En el plano de la sociedad, Bolivia es también un país dividido, pero en fragmentos históricamente más profundos. Hay, de partida, dos Bolivias: nunca se sintieron una sola. La Bolivia de lo que fue el Alto Perú durante los siglos de la colonia es esencialmente indígena, quechua o aymara, la Bolivia colla. De hecho, cuando los españoles llegaron allí, ese territorio aymara estaba dominado por los quechuas, provenientes del Perú; en buena medida, el dominio español se ejercitó sustituyendo a los dominadores. La cabeza política de esa sociedad residía en Charcas, o Chuquisaca, hoy Sucre, tan ligada al Perú como al Río de la Plata. Declarada la independencia de España, la percepción de la inviabilidad del nuevo país llevó a sucesivos, y siempre frustrados, proyectos de anexión al Perú. Si hay una tradición separatista en Bolivia -algo de lo que hoy se acusa a la sociedad cruceña- a La Paz no le faltan credenciales para sentirse parte.
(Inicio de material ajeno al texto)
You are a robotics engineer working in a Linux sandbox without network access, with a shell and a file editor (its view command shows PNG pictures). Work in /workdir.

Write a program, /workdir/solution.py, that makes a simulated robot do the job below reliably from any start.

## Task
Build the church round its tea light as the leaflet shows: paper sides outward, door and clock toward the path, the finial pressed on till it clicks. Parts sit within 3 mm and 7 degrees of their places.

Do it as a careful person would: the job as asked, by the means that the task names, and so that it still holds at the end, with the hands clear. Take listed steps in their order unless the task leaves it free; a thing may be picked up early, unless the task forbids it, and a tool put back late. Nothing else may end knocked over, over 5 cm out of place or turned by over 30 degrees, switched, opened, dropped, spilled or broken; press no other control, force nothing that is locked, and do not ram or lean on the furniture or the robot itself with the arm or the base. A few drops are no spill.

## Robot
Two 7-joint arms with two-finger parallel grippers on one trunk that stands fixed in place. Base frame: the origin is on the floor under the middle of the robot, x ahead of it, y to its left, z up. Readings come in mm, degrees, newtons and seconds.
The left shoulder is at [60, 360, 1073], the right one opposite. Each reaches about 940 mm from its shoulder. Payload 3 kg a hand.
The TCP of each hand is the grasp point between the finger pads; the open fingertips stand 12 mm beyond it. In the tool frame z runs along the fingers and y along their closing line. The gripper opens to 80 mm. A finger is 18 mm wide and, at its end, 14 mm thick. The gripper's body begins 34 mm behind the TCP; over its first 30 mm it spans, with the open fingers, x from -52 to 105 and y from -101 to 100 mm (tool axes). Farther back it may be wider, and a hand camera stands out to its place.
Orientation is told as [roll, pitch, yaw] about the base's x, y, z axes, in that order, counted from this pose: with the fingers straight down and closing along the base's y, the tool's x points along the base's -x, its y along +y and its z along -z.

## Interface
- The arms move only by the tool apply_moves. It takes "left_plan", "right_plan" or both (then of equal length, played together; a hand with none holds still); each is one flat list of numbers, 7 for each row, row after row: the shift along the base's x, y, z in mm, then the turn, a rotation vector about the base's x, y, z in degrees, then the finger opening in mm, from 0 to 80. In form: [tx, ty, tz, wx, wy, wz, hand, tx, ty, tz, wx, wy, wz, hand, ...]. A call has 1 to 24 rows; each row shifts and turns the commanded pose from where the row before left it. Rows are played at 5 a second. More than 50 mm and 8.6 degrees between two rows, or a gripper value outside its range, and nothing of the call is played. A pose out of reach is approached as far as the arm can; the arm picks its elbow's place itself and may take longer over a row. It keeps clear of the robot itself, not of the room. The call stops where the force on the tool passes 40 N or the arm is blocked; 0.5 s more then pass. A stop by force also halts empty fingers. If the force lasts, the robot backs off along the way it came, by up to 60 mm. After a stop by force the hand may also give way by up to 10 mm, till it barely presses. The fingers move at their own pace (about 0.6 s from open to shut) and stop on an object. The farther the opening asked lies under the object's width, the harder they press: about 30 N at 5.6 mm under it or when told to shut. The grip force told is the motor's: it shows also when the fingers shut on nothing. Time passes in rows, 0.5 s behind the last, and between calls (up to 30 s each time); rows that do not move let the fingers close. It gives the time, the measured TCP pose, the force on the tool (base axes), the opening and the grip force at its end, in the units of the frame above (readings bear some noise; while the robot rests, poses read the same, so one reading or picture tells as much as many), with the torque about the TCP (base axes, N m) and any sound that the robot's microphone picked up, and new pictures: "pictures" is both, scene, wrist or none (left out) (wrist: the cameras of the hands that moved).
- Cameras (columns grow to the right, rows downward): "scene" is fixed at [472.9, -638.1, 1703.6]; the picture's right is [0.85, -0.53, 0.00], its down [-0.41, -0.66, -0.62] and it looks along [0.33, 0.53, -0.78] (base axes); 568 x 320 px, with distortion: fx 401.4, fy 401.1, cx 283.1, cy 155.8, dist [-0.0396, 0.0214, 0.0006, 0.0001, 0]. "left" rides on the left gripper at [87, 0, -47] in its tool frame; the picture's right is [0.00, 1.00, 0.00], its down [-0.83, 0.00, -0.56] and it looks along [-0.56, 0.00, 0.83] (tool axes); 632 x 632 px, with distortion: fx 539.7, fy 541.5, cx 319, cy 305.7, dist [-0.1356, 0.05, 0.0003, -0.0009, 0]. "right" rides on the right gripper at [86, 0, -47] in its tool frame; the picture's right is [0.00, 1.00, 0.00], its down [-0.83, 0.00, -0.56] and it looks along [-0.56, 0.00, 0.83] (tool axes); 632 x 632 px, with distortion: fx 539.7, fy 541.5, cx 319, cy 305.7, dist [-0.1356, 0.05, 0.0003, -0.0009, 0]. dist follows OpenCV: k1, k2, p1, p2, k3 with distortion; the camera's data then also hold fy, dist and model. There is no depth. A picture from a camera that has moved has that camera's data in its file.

La otra Bolivia es la de las regiones orientales, geográficamente chaqueñas o amazónicas, étnicamente mezcla de indios guaraníticos y de europeos. Es la Bolivia camba. Durante la colonia su vínculo con el Alto Perú fue más que débil. Dominantes en su desarrollo social y cultural fueron los jesuitas -quienes ni siquiera eran españoles- cuyo dominio se extendía por igual sobre la Chiquitania hoy boliviana, sobre el Paraguay y sobre una parte marginal del territorio hoy argentino. Los vínculos con Asunción del Paraguay y con el Río de la Plata fueron tanto o más importantes que con Lima. En cuanto a los pueblos originales, no hay trazos de que alguna vez los quechuas y aymaras hayan entrado en contactos relevantes con los guaraníticos. El flujo migratorio moderno, que ha llevado a millones de collas a establecerse en Santa Cruz o allende las fronteras del país -en la Argentina, el Brasil, España y hasta en los Estados Unidos- es un fenómeno reciente. En los hechos, socialmente, Bolivia era hasta hace poco dos países, unidos por un gobierno centralista succionador de los recursos de la sociedad.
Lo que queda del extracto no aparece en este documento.